Good, even great stocks are available at deep discounts. Real investors know what to do.

In the decades since I started paying attention to the equity markets, I've lived through five, maybe six, sizable bear markets. In each of those, there was this 'sky is falling' atmosphere created by investors. In the 90s, the panic used to be limited to a small community of traders, but after the rise of the internet and now social media, the sky has started falling harder and faster and heavier. Right now, even though the current decline is nothing compared to the ones in 2000 or 2008-09, there's just so much constant panic-mongering that it's seriously affecting investors' perception of how bad things are. And yet, any veteran investor knows what a bear market actually means.

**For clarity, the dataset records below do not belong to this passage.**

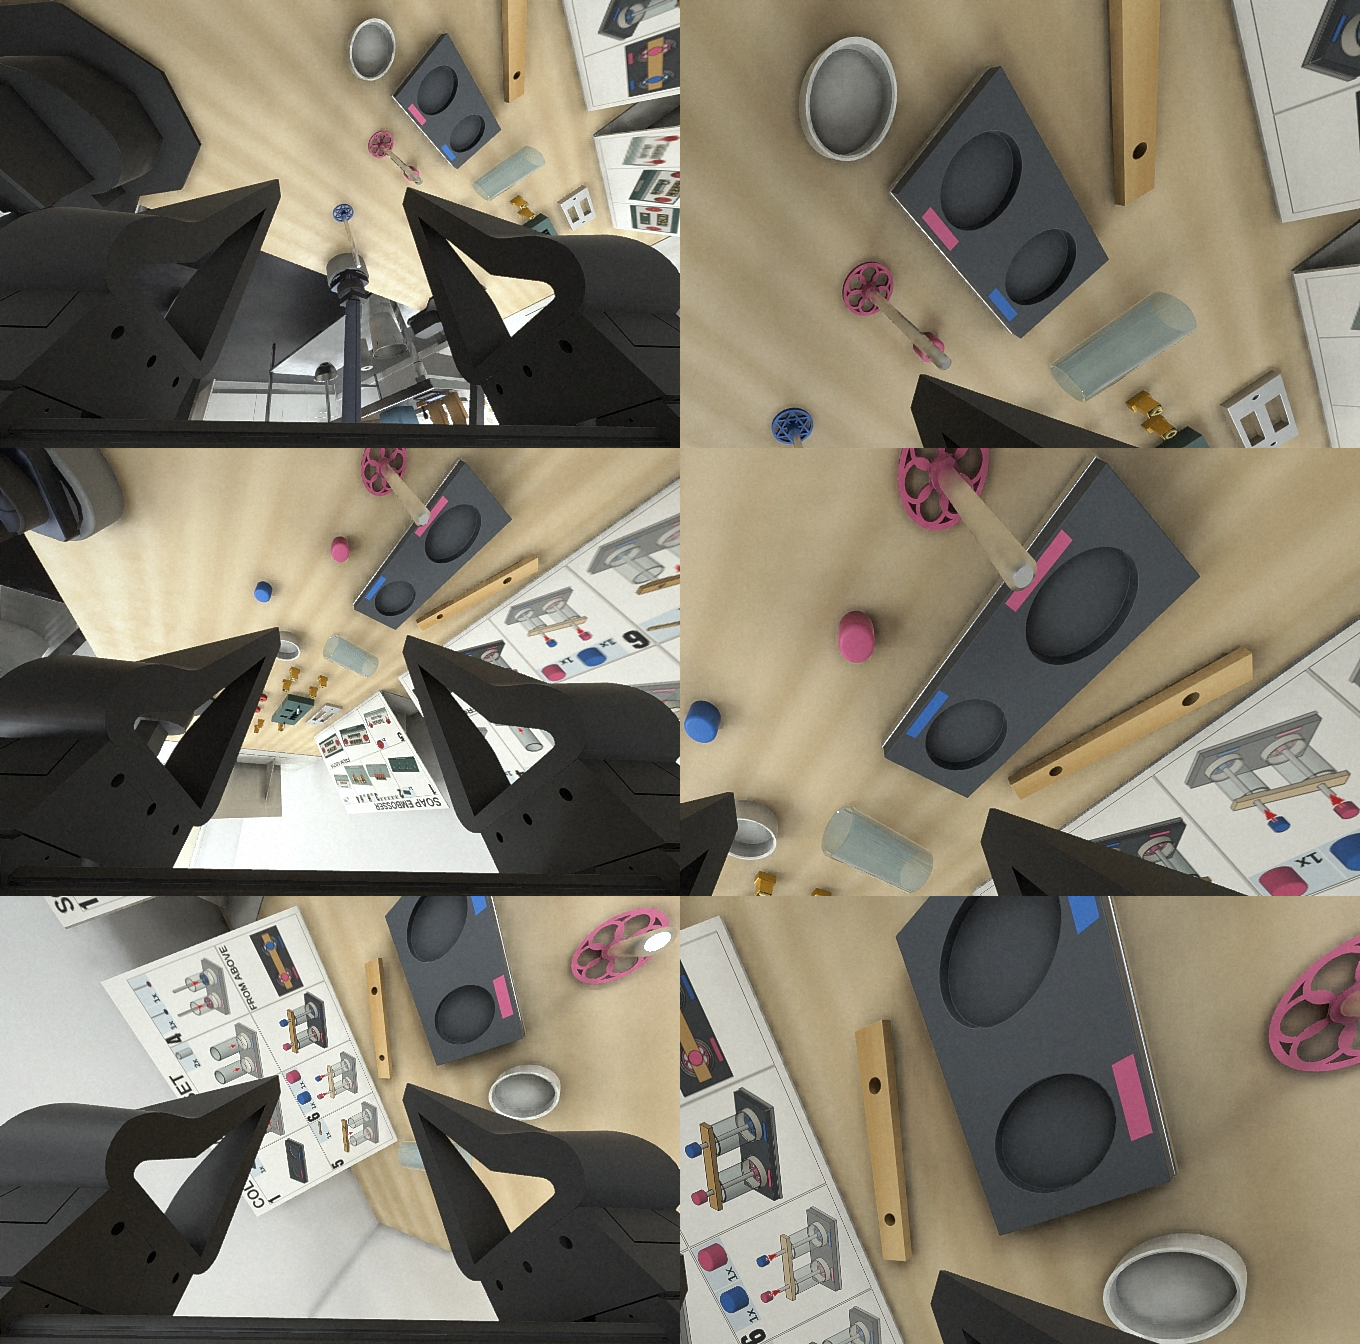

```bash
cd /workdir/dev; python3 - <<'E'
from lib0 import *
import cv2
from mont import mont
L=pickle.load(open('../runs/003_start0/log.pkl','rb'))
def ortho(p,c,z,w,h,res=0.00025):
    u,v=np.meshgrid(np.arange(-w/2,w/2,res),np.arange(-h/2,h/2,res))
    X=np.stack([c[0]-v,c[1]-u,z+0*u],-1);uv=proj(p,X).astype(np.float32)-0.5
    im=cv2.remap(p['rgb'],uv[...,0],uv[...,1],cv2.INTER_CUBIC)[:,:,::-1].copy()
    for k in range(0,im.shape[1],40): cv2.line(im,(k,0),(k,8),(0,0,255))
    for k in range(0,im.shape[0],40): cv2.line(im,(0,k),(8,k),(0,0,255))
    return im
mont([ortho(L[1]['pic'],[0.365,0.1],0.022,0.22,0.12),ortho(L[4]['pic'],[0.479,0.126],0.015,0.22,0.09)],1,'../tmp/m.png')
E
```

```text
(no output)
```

Without exception, every bear market or correction has actually been a buying opportunity. What is happening now is no different. Think back to the last dip in equities that was actually of a serious magnitude. In mid-February 2020, before the Chinese virus hit, the Sensex was at 41,000. Now it's 55,000, give or take. That's a fabulous 34 per cent in two and a quarter years. Except, right in the middle was the greatest buying opportunity in years! When the virus panic first hit, it actually dipped below 30,000. You can say, "Yes, but who had the courage or the confidence to buy at that point?" Well, lots of people did. Every one of those trades in March, April and May 2020 had a seller AND a buyer, didn't it? Who were those people who were buying? They were the smartest investors in the world. Think of the windfall gains they have produced out of others' panic.

Now, somehow, the mood is the opposite. One reason could be that there is a widespread sense that the easy money times are gone, and for businesses as well as the markets, liquidity is going to be a problem. This could be true, or it may turn out to be an overreaction, I have no idea. However, as an investor and an investment analyst, I'm not losing any sleep over this. Personally, and in what Value Research publishes, our entire focus is on exploiting and helping others exploit this opportunity. As the old saying goes, the time to buy is when there is blood on the streets. If the current weakness continues or deepens, remember this more than anything else.

One of the things that the 'this time it's different' crowd now says is that the overwhelmingly tech-focussed global markets have heightened the volatility and thus the risks for investors. They point to the precipitous declines in the stock prices of various stocks identified as 'tech'. The problem is that this is not a category at all. To take a mixed bag of examples, there is practically nothing in common between Apple, Netflix, Facebook and Amazon, or indeed Paytm or Zomato. Why are all these stocks tech? Because they use computers in their business? Because they use the internet to sell or deliver their goods and services? Well, who isn't, nowadays? It's a ridiculous notion and one that misguides investors.

For investors like you and me, who just want to use this opportunity to prepare the ground for future profits, the only thing that matters is evaluating individual companies. The macro stuff does not matter, nor does the sector talk, nor the indices. Actually, I could say that the macro stuff does matter. That's what is creating the buying opportunity. There are three basic concepts that investors need to pay attention to, not just at this point of time but at any point: time, quality and diversification. The rest falls into place. Remember, real investors are happy that the markets are down, and we get to buy the good stuff at heavily discounted prices.